Hallowed Harvests:
Agrarian Depiction in the Bible, Literature, and Art to Early Modern Times
Harvest Hands:
Reapers and Threshers in American and Modern European Art and Literature
Harvest Horizons:
Perspectives on Contemporary Agrarian Experience, Art, and Literature
Richard D. Scheuerman ’72 History
Triticum Press: 2024
In a sweeping series of three books filled with insight and intriguing examples, writer and retired educator Richard Scheuerman reflects on farming and agrarian life as represented in art and literature across many centuries. The volumes convey Scheuerman’s passion and hope for the future of agricultural experience through eloquent consideration of sowing, harvesting, and celebrating crops that nurture both bodies and souls.
Scheuerman has written extensively about his own immigrant ancestors who farmed in eastern Europe and then in eastern Washington. Tapping into that history, he explores the aesthetic contributions of rural life in the Bible, Renaissance texts, and Baroque art in Hallowed Harvests.
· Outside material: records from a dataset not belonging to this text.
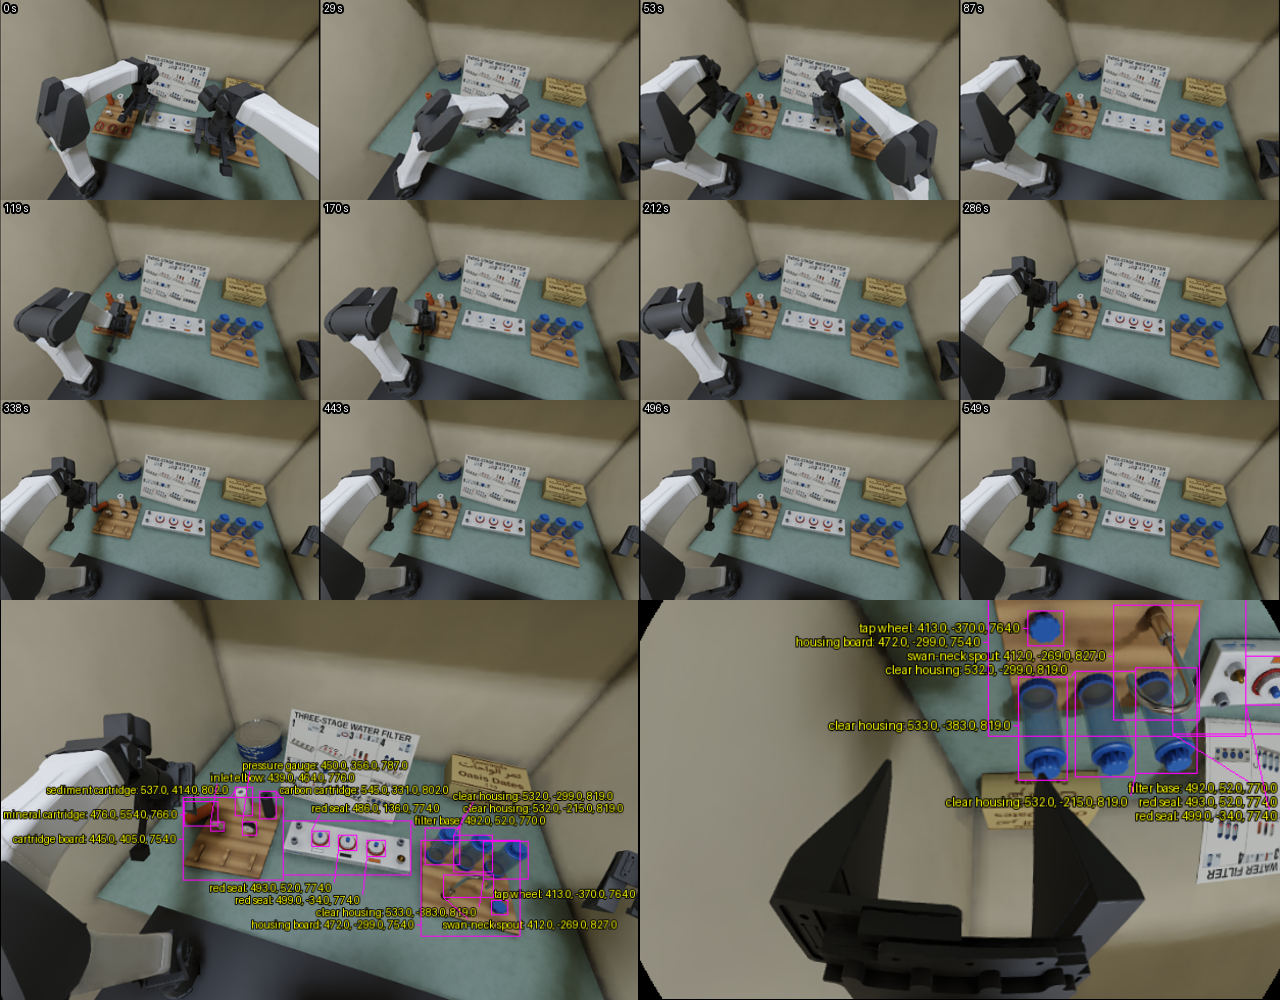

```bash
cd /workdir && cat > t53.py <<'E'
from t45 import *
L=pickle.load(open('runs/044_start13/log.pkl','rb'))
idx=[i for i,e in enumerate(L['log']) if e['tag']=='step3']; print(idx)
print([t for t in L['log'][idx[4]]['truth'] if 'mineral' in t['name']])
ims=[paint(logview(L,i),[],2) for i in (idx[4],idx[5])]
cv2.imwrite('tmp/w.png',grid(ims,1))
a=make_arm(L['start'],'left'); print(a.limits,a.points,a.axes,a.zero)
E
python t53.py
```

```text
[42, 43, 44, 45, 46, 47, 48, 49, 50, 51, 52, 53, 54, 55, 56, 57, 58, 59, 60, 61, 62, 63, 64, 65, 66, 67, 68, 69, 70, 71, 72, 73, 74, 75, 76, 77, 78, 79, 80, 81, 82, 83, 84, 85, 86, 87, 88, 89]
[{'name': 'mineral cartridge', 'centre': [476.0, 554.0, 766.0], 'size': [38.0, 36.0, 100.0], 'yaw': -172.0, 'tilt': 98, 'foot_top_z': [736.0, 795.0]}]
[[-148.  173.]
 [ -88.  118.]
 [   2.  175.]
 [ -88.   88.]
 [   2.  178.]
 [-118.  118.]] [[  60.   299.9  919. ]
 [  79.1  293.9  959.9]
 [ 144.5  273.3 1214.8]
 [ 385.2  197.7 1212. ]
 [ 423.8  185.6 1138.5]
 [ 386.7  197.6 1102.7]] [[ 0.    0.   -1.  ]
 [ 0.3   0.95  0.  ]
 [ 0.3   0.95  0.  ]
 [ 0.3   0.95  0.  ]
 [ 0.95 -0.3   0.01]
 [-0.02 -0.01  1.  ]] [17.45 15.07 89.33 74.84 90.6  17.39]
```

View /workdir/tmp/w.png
Harvest Hands continues the wide-ranging conversations around humanity’s relationship to the land, as shown in American and European art and literature throughout the last five centuries. Harvesting grain and other crops is a unifying experience across cultures, so Scheuerman explores the spiritual bonds and vital communal connections around farming through the eyes of painters, writers, and collectors.
The third volume, Harvest Horizons, presents essays that tie Scheuerman’s own life as an educator and rural kid to changes he witnessed in agrarian landscapes and art. His erudite exploration of contemporary artists and authors brings threats to endangered agricultural life to the forefront, while praising farmers and inventors who transform farming.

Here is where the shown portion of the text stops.